S&P 500 real-estate stocks have advanced 12% this year, in line with the broader market. That is after slumping 5.6% last year. About $1.8 billion flowed into global real-estate equity funds in January, the first inflows after 23 months of outflows, according to fund tracker EPFR Global.

“Real-estate companies can overcome higher rates, but if the Fed’s on hold and borrowing costs are staying lower, that’s great for interest-rate sensitive companies,” said John Creswell, executive managing director at Duff & Phelps Investment Management Co.

U.S. stocks are off to their best two-month start to a year in roughly three decades, with the S&P 500 (.SPX) up 12%, helped largely by the Fed. As it eases its pace of policy-tightening, the payouts on U.S. government bonds are falling, pushing investors to consider whether they are better off shifting money into stocks such as REITs that typically deliver bondlike returns and could potentially bring higher yields.

“The surprising drop in yields and the drop in mortgage rates could potentially be another positive for housing and housing-related stocks going forward,” said Ryan Detrick, senior market strategist at LPL Financial.

The yield on the benchmark 10-year U.S. Treasury note has eased this year and was 2.755% Friday. That is well below November’s seven-year high of 3.232% as the Fed has scaled back its rate projections amid fears over slowing global growth. Yields fall as bond prices rise.

The 10-year yield is also below the 3.1% dividend yield offered by real-estate stocks in the S&P 500, which is among the highest in the index.

The markets will get a fresh glimpse into the state of the housing market this week, with new-home sales due out Tuesday. Data has been mixed in recent months, suggesting there could be more turbulence this year.

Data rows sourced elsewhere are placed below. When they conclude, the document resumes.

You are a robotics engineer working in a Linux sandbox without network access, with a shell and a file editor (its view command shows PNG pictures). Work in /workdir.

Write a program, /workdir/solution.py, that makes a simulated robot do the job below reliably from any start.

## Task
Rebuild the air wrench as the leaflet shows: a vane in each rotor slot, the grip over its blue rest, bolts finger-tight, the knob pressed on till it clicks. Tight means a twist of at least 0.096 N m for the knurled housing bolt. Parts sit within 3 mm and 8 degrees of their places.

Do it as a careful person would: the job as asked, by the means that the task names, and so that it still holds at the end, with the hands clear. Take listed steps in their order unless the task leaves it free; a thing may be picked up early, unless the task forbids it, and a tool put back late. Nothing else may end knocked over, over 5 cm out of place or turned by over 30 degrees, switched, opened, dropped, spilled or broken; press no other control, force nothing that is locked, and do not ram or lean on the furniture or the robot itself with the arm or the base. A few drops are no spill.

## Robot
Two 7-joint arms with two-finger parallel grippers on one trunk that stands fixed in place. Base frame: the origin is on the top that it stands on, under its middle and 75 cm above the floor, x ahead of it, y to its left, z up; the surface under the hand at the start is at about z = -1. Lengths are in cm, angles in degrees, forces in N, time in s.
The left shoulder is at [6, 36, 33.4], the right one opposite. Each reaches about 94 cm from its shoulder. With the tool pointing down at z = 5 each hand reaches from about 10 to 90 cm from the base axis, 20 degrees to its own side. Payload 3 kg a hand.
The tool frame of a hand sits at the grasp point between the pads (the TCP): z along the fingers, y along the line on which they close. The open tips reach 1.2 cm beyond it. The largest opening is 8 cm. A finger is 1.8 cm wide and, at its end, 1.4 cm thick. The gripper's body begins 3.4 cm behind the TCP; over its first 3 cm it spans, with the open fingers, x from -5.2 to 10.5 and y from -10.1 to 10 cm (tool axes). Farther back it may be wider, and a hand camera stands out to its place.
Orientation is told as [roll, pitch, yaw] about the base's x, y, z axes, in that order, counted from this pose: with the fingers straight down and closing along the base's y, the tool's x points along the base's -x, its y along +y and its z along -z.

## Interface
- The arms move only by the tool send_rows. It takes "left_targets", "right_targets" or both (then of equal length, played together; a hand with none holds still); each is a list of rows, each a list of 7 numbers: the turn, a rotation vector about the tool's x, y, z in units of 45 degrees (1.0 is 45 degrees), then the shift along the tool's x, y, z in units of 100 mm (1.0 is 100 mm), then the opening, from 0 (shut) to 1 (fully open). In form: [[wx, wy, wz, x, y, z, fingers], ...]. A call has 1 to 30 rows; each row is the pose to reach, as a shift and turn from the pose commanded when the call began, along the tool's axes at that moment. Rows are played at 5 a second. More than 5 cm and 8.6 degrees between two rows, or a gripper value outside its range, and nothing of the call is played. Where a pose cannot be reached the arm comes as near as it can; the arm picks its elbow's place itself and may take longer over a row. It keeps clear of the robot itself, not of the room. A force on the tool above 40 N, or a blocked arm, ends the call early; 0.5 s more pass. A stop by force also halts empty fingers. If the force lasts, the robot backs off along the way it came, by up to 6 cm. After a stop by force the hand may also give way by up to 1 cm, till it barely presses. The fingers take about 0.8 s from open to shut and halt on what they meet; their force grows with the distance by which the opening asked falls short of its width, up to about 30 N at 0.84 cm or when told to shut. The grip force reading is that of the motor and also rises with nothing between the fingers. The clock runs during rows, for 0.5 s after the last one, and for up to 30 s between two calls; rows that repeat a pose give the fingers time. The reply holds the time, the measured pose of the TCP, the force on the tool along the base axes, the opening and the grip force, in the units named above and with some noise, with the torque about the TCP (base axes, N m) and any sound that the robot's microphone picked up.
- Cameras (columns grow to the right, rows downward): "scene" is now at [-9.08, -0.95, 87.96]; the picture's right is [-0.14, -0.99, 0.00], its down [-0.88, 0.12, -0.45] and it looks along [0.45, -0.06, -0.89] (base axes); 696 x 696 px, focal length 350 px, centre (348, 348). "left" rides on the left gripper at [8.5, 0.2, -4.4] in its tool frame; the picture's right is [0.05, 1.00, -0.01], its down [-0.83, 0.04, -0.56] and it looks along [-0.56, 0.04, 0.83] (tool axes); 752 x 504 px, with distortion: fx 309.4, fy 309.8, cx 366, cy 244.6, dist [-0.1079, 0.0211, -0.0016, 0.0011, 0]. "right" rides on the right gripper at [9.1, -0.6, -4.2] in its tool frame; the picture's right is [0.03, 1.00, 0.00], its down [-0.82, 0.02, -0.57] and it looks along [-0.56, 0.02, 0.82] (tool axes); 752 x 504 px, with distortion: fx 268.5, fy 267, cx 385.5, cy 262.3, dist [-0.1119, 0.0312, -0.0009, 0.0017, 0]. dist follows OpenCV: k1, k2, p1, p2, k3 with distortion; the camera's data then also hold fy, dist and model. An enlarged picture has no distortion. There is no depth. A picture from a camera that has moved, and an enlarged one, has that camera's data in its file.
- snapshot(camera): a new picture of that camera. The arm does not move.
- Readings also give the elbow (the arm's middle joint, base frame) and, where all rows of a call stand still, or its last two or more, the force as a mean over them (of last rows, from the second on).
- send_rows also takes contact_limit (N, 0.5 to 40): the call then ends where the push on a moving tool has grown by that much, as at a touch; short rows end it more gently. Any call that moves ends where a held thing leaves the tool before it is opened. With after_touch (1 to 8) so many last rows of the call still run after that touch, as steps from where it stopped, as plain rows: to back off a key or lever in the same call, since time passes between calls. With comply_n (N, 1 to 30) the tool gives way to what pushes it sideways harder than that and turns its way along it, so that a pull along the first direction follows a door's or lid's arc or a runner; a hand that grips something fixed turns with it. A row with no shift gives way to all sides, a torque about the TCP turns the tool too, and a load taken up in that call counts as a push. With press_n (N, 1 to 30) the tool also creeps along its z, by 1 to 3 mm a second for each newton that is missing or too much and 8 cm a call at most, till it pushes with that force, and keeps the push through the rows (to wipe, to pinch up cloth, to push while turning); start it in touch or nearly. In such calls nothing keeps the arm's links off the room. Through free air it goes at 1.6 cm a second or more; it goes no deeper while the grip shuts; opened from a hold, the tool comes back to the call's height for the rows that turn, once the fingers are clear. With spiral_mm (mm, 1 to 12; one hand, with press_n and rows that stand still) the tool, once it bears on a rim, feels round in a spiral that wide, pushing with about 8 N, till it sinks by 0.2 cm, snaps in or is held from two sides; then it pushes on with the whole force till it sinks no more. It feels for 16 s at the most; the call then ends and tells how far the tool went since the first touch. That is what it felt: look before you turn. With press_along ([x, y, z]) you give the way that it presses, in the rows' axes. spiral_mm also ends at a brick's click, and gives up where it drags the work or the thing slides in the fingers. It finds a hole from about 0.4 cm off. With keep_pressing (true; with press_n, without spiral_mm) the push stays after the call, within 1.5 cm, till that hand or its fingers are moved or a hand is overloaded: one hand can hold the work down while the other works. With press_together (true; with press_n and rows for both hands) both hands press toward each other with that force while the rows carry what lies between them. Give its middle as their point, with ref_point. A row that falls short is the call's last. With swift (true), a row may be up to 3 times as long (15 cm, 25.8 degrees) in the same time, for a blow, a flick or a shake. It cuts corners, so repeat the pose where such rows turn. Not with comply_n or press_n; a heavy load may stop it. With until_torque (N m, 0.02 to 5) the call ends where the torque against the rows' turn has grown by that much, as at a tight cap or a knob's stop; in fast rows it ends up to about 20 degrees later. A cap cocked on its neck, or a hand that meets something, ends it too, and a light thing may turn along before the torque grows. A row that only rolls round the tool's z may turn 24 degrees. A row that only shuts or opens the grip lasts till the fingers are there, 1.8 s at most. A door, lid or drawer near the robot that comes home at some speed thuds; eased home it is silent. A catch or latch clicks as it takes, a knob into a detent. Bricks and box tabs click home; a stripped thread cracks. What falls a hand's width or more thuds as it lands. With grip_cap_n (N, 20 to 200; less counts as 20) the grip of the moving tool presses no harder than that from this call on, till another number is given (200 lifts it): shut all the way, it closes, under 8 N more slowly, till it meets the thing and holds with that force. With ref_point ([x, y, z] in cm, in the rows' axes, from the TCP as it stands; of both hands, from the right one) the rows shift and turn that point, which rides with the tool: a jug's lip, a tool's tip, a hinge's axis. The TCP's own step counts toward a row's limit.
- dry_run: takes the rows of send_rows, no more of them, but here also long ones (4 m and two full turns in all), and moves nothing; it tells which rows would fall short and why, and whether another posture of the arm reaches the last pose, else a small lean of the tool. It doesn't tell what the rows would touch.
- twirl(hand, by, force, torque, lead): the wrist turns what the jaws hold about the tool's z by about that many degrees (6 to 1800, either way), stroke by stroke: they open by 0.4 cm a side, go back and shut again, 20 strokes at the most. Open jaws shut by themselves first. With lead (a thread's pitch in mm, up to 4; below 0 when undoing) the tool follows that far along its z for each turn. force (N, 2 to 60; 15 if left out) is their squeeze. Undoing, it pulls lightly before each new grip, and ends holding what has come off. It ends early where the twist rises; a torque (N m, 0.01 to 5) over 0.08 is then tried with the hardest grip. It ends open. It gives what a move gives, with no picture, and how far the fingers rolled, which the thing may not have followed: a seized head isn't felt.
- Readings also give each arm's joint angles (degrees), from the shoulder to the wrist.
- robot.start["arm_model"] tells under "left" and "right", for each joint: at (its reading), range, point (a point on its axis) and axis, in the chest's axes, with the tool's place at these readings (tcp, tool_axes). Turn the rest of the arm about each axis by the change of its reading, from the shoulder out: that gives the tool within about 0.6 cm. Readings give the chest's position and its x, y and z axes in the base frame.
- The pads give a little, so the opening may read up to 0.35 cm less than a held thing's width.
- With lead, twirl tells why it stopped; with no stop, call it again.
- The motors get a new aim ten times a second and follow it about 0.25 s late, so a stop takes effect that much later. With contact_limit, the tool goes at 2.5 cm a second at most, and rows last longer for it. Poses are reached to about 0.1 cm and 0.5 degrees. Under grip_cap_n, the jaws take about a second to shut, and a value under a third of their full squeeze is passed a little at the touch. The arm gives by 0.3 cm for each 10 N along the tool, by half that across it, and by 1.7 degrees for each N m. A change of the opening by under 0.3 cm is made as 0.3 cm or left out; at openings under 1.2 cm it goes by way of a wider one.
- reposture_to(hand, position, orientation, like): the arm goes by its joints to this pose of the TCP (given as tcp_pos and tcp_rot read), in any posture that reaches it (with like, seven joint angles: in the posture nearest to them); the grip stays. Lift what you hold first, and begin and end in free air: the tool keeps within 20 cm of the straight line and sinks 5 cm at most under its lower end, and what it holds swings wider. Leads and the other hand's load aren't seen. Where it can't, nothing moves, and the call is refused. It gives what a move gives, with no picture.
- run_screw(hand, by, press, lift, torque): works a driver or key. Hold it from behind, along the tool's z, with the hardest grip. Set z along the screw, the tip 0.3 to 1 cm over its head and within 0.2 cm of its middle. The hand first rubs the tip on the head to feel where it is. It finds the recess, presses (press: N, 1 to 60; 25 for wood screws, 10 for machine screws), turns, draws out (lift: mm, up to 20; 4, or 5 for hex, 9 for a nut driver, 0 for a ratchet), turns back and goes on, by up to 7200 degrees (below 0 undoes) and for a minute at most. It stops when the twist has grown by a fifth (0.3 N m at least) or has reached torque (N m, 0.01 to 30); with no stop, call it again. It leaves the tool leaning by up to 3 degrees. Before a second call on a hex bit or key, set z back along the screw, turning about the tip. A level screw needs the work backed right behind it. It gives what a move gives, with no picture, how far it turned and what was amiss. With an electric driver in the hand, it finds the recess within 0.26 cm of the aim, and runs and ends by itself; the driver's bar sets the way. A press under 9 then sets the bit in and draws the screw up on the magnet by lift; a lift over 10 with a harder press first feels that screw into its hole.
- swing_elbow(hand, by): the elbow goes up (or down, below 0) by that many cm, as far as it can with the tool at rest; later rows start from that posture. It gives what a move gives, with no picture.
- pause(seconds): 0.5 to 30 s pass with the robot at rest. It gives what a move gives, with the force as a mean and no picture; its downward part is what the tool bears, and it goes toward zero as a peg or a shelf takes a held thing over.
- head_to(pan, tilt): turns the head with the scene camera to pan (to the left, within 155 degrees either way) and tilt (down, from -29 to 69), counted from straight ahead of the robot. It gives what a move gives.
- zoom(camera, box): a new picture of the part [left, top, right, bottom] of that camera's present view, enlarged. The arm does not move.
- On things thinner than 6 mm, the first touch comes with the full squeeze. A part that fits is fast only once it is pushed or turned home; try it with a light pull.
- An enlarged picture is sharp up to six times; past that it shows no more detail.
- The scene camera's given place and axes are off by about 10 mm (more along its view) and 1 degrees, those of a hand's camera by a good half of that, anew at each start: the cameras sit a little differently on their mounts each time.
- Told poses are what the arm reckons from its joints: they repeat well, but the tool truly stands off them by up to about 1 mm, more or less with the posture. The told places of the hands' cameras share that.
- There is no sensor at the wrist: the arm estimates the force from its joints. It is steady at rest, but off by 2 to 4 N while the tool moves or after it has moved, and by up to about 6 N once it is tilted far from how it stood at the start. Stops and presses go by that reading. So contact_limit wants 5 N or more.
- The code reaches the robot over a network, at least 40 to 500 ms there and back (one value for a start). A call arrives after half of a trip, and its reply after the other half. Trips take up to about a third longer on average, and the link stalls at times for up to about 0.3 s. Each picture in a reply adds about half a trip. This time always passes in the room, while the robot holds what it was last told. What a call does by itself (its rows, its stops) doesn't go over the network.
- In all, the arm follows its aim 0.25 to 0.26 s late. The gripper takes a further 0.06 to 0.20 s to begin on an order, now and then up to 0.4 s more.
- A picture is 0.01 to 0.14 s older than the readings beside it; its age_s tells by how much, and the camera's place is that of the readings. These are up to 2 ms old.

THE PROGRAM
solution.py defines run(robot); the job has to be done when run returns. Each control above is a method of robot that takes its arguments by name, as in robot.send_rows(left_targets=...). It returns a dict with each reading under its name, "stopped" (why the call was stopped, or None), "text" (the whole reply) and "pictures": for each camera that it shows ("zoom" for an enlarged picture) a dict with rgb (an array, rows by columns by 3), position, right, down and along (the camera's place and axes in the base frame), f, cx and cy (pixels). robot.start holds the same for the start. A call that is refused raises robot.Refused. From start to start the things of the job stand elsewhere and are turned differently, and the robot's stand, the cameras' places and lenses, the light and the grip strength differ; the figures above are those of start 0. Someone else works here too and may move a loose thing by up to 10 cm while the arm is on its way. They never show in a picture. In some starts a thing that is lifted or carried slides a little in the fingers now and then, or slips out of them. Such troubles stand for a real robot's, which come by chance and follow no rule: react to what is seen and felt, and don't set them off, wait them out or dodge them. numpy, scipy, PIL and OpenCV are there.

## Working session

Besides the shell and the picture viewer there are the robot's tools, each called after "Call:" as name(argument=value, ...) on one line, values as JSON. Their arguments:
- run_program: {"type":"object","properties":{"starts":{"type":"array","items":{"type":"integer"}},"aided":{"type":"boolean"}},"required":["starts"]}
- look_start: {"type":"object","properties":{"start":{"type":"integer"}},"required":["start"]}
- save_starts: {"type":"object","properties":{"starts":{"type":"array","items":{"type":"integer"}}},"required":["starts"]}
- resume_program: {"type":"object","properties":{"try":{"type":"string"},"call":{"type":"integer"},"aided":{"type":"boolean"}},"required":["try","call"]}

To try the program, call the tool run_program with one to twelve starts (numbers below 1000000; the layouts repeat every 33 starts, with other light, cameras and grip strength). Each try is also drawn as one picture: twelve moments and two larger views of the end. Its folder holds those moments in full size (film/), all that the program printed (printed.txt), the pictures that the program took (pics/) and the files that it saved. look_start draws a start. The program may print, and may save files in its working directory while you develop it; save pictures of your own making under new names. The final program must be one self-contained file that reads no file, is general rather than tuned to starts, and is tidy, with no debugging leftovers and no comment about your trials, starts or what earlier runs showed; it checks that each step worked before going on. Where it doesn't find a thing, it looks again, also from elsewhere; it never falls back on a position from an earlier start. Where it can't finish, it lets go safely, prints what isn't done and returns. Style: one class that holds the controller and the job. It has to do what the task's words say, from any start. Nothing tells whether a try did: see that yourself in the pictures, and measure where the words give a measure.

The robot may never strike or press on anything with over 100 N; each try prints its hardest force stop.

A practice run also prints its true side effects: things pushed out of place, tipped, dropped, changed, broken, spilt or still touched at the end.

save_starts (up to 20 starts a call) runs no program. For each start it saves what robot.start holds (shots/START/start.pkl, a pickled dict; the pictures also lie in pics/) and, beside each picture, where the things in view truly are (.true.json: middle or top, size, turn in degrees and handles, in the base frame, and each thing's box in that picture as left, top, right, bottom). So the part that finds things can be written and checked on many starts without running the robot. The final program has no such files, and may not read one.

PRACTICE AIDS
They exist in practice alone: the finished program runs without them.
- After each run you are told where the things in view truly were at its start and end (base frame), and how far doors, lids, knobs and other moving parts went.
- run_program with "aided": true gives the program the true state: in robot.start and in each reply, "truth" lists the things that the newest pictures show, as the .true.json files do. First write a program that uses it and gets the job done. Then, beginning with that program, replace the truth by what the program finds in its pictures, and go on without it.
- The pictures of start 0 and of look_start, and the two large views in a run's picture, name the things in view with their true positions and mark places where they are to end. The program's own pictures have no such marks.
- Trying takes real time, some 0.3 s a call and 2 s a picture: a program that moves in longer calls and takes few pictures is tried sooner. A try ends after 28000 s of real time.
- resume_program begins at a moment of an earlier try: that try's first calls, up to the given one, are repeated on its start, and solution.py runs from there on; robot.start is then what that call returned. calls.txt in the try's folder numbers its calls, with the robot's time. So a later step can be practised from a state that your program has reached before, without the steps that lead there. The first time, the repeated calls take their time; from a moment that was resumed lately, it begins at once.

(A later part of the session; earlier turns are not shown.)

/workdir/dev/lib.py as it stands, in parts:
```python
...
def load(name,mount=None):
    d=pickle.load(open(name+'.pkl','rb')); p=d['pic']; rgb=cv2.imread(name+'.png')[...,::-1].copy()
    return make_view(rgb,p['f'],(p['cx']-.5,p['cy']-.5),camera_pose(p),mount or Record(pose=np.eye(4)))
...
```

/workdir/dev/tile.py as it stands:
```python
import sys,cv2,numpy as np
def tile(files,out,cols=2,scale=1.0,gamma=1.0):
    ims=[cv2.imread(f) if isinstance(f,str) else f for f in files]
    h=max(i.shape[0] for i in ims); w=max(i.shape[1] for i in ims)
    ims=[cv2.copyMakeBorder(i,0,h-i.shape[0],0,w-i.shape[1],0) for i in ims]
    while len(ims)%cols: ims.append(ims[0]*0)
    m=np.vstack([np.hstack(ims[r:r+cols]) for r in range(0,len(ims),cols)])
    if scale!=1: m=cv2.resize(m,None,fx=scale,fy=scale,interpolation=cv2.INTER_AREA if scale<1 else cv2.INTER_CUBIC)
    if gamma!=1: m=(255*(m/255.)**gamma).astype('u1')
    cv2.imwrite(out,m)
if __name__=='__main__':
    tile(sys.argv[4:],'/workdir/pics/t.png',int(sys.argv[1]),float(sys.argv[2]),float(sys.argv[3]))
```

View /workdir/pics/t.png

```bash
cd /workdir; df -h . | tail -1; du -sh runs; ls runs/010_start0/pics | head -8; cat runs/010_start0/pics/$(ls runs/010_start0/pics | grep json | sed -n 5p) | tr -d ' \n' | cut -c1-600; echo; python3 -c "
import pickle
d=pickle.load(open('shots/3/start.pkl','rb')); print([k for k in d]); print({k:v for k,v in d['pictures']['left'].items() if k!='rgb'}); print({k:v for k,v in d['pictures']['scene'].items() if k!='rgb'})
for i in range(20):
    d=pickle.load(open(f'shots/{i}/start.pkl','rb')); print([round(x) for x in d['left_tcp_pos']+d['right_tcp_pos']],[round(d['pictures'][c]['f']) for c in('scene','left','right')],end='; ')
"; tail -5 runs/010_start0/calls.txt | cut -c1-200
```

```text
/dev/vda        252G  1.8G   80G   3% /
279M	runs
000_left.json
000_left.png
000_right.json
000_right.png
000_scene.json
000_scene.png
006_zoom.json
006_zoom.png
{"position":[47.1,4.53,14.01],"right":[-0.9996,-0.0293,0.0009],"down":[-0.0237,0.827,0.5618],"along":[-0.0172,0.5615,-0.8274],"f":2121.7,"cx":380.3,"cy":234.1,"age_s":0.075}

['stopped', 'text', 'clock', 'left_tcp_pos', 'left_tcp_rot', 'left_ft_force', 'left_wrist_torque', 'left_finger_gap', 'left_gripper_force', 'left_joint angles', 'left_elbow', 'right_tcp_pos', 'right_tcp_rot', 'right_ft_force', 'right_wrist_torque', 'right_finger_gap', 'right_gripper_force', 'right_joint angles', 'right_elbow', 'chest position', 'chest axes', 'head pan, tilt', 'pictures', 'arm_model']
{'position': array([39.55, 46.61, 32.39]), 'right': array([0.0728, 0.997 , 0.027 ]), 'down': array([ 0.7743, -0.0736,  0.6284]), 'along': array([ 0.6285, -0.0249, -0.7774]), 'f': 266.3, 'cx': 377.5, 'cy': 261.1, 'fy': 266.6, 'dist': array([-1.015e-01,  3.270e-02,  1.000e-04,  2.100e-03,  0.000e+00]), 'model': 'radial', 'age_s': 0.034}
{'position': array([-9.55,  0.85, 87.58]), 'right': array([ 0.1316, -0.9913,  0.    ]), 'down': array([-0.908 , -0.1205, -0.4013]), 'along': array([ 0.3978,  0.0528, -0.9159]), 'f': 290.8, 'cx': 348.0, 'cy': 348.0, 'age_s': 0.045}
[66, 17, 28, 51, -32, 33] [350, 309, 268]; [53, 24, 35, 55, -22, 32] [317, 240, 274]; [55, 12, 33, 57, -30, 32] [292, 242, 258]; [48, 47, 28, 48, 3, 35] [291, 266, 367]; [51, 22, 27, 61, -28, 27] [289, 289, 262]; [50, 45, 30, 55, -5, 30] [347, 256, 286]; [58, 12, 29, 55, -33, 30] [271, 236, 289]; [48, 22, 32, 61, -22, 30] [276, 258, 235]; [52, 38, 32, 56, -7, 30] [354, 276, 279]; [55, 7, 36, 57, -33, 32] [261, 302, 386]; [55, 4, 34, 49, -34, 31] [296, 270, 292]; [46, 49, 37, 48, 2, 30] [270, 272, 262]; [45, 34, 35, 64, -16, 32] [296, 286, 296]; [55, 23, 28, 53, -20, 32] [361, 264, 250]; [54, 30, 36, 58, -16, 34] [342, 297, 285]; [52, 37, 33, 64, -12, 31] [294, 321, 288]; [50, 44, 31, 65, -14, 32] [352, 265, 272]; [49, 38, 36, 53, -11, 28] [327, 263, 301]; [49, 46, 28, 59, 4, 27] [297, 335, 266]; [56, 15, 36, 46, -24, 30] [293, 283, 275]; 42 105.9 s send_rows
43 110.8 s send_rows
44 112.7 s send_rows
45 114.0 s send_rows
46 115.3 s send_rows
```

Economists surveyed by The Wall Street Journal expect sales of new U.S. homes to fall 9.4% to a seasonally adjusted annual rate of 595,000 in December after jumping 16.9% from a month earlier in November.

Investors will also get another snapshot of the health of the economy Friday when the government releases its February employment report, critical data that could stoke investors’ faith in the bull market that turns 10 years old Saturday.

“Things still look positive for 2019,” Mr. Detrick said. “It’s an old bull market, but there are still signs that the bull has some tricks up its sleeve.”